SaaS Metrics Weekly — 2026-05-29
Salesforce reported strong Q1 FY2027 earnings that beat estimates but disappointed on forward guidance, sending shares lower in extended trading. Workday posted solid revenue growth signaling a potential bottom for the beaten-down stock. Meanwhile, Cognition closed a $1B Series D at a $26B valuation, highlighting continued investor appetite for AI-native infrastructure startups despite broader SaaS headwinds.
SaaS Metrics Weekly — 2026-05-29
Salesforce — Q1 FY2027 Results
- Earnings: Better-than-expected quarterly results
- Guidance: Below Wall Street estimates
- Takeaway: Strong operational performance couldn't offset investor concerns about forward momentum, resulting in extended trading losses for the cloud giant.
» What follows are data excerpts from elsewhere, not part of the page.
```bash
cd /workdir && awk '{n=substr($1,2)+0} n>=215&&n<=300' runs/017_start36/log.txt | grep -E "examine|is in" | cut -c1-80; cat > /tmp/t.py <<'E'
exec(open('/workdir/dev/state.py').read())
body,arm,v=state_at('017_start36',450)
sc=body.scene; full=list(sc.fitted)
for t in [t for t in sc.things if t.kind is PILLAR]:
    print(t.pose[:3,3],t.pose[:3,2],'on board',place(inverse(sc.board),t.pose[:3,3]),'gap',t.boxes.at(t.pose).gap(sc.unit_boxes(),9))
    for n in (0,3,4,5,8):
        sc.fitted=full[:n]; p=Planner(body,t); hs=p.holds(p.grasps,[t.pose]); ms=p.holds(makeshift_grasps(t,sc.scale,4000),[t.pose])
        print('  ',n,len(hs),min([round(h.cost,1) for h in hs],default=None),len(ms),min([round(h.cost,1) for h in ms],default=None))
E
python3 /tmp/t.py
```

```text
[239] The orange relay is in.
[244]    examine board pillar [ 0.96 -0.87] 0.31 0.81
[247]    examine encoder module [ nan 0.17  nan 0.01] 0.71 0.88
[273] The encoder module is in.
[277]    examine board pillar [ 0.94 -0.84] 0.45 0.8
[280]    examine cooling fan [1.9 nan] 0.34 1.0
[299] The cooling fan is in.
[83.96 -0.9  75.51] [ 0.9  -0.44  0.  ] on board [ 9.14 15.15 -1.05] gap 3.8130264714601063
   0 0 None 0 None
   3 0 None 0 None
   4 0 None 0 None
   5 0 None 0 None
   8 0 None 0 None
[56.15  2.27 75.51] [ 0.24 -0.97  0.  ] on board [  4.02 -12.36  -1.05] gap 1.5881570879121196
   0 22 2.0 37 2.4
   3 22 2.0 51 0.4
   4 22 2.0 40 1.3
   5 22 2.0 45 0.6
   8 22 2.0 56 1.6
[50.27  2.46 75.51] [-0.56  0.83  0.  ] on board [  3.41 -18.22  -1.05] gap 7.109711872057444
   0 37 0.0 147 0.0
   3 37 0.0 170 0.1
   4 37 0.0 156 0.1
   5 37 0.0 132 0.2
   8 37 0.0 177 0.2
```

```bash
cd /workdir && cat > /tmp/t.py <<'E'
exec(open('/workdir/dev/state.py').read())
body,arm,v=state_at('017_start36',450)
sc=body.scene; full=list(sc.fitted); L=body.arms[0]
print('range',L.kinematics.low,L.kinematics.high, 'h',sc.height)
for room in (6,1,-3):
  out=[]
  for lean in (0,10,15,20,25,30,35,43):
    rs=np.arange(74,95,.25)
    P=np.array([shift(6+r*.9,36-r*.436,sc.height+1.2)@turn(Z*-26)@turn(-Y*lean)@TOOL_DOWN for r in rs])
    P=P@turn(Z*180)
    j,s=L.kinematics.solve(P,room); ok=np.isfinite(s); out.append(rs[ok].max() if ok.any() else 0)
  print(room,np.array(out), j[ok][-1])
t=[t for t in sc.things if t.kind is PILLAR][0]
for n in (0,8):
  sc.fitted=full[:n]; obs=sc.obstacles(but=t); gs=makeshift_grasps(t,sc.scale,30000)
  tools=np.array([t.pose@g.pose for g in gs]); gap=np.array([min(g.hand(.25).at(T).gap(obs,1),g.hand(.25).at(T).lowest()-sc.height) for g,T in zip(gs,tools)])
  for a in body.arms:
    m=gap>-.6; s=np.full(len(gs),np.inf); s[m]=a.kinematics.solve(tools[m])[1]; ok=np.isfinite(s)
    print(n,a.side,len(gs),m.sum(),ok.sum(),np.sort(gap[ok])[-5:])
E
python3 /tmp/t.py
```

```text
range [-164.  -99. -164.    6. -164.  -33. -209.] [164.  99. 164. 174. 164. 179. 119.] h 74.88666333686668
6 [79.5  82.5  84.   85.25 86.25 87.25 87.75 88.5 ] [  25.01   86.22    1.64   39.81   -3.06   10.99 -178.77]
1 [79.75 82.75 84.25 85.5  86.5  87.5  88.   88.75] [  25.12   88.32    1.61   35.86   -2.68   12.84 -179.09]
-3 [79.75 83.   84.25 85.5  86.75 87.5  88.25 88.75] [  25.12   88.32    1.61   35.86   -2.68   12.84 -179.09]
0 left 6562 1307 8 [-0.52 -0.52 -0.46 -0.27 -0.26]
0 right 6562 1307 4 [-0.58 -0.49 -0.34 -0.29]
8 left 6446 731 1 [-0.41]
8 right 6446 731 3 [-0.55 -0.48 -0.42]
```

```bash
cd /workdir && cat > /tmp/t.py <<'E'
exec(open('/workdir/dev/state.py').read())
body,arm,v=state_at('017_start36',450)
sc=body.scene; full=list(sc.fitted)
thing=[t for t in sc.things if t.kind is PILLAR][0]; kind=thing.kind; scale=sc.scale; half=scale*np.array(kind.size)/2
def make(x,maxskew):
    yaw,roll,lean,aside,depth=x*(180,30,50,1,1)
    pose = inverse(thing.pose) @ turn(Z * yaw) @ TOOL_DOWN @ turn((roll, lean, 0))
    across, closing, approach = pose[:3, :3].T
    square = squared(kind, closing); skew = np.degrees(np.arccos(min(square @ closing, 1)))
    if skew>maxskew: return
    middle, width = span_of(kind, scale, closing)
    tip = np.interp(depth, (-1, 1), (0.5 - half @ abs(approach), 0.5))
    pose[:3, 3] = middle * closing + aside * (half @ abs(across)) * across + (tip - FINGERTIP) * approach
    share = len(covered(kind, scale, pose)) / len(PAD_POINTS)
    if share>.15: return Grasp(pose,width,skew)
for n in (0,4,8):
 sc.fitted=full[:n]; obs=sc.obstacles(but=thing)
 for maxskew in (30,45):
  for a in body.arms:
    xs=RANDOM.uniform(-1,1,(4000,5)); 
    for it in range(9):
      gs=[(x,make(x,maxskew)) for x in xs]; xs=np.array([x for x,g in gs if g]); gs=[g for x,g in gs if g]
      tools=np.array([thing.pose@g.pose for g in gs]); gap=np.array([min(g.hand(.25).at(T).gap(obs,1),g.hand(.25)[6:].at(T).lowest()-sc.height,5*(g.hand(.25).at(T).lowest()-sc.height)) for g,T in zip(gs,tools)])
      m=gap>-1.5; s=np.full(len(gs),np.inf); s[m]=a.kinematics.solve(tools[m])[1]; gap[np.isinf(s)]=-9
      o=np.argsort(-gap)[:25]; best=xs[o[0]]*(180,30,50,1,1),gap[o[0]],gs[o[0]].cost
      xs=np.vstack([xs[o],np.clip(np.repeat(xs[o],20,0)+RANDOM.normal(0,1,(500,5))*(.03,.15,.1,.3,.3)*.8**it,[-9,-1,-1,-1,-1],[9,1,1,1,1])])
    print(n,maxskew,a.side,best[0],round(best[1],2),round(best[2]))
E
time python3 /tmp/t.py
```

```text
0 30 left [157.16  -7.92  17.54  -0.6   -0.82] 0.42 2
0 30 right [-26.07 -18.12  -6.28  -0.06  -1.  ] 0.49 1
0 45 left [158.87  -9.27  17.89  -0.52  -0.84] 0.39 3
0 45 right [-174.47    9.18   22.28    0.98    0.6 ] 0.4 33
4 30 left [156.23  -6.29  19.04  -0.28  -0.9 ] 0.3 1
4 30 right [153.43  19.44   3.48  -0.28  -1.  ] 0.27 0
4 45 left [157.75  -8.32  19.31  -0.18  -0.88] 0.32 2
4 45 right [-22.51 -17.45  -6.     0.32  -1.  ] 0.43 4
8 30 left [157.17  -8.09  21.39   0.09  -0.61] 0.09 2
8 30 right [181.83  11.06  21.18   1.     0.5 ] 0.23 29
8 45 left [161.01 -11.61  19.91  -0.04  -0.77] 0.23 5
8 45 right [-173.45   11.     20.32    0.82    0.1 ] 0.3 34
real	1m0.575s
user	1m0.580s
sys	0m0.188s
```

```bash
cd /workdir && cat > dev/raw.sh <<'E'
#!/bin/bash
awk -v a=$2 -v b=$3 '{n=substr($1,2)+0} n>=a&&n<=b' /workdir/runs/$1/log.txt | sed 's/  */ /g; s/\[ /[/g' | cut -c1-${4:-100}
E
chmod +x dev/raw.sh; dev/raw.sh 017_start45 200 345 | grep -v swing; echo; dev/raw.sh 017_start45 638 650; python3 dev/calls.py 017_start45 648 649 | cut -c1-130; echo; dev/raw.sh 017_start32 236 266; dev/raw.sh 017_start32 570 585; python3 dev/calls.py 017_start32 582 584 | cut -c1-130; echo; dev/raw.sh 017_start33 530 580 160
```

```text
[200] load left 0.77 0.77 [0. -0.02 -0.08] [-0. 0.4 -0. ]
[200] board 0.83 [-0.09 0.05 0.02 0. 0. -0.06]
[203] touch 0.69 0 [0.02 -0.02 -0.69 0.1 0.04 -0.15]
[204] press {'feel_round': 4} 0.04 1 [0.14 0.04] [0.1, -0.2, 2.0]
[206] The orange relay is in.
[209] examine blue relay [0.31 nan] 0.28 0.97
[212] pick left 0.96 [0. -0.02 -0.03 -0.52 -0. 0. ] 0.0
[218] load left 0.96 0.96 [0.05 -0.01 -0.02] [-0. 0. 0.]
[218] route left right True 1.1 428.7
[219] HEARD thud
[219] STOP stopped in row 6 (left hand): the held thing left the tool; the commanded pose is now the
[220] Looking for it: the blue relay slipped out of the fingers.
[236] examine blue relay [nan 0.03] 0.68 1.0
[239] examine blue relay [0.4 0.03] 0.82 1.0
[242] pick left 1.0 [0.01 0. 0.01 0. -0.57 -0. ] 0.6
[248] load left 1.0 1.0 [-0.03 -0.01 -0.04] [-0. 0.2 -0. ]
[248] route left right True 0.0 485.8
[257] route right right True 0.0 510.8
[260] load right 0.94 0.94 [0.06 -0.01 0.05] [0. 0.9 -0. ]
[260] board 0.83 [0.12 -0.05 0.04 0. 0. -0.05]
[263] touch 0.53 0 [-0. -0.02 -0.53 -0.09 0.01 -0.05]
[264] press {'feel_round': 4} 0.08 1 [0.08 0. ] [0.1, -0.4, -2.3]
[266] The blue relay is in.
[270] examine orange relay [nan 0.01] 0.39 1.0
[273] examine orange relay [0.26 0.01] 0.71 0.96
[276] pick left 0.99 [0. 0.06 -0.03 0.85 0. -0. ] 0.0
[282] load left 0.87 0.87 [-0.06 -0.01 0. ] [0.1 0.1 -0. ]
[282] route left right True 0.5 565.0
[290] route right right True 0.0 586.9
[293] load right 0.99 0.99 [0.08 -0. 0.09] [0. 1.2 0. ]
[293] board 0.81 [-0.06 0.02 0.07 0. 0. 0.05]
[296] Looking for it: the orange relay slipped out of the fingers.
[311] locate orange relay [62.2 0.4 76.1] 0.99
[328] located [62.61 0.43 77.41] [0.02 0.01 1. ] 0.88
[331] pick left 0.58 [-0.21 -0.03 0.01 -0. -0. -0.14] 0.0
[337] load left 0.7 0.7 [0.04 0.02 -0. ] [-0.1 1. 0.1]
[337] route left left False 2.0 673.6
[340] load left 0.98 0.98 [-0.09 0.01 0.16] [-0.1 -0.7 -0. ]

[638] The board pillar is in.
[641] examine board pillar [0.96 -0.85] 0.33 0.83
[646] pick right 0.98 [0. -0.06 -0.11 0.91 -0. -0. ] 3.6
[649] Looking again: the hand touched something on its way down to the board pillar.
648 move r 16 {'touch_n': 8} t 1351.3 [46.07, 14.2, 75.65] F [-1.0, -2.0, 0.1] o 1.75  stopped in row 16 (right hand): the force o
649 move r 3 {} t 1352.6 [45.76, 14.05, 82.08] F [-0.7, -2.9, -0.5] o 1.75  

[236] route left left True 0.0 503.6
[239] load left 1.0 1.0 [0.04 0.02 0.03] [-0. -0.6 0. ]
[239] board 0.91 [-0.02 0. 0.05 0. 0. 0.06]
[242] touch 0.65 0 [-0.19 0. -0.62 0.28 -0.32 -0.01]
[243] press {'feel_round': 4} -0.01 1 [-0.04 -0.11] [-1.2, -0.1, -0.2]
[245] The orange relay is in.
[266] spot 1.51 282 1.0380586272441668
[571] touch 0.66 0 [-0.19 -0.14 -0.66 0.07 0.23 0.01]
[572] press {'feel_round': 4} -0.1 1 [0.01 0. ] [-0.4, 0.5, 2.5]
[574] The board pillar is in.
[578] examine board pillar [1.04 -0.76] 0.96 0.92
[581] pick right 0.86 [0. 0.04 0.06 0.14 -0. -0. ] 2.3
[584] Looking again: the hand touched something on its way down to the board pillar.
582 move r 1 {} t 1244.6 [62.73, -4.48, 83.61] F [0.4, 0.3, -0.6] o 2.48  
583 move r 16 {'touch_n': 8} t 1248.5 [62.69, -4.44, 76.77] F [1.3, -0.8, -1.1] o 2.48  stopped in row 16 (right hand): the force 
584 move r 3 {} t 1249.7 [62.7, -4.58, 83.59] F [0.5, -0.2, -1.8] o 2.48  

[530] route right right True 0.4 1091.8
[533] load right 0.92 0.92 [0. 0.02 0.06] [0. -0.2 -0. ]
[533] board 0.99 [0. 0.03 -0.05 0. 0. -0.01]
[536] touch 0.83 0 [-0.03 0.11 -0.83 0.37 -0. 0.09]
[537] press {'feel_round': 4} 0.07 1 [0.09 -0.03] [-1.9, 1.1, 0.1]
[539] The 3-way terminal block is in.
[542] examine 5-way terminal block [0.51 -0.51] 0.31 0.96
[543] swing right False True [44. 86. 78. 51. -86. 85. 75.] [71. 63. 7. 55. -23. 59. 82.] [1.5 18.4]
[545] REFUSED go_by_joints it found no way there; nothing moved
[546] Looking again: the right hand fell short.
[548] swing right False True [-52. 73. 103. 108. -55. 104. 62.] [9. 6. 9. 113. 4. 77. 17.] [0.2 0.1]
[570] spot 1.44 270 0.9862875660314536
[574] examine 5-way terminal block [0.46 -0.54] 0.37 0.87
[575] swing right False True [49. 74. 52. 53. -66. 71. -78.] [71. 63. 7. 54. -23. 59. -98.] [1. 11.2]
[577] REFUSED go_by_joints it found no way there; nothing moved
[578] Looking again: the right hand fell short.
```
Workday — Recent Quarter Results
- Revenue Growth: Solid revenue expansion reported
- Stock Performance: Shares rose following announcement
- Takeaway: Workday's revenue growth suggests the worst may be behind this beaten-down SaaS stock, potentially marking a market inflection point.
Funding & Deals
| Company | Round/Deal | Amount | Valuation | Lead Investor |
|---|---|---|---|---|
| Cognition | Series D | $1B | $26B | Lux Capital, General Catalyst, 8VC |
Cognition Deal: The AI-native code generation startup raised over $1 billion in Series D funding at a $26 billion valuation. The company is already writing 89% of its own code, signaling strong product-market fit and highlighting VC appetite for AI infrastructure despite SaaS sector pullback.
Market Pulse
- SaaS Valuation Reality: Q1 2026 marked a historic low for software multiples, trading at 22.7x — for the first time ever, SaaS now trades at a discount to the broader S&P 500, reflecting AI disruption concerns
- Sector Sentiment: Decidedly bearish. Public SaaS growth rates have declined every single quarter since the 2021 peak, and the AI narrative has simply given the market permission to re-rate what was already a slowing sector.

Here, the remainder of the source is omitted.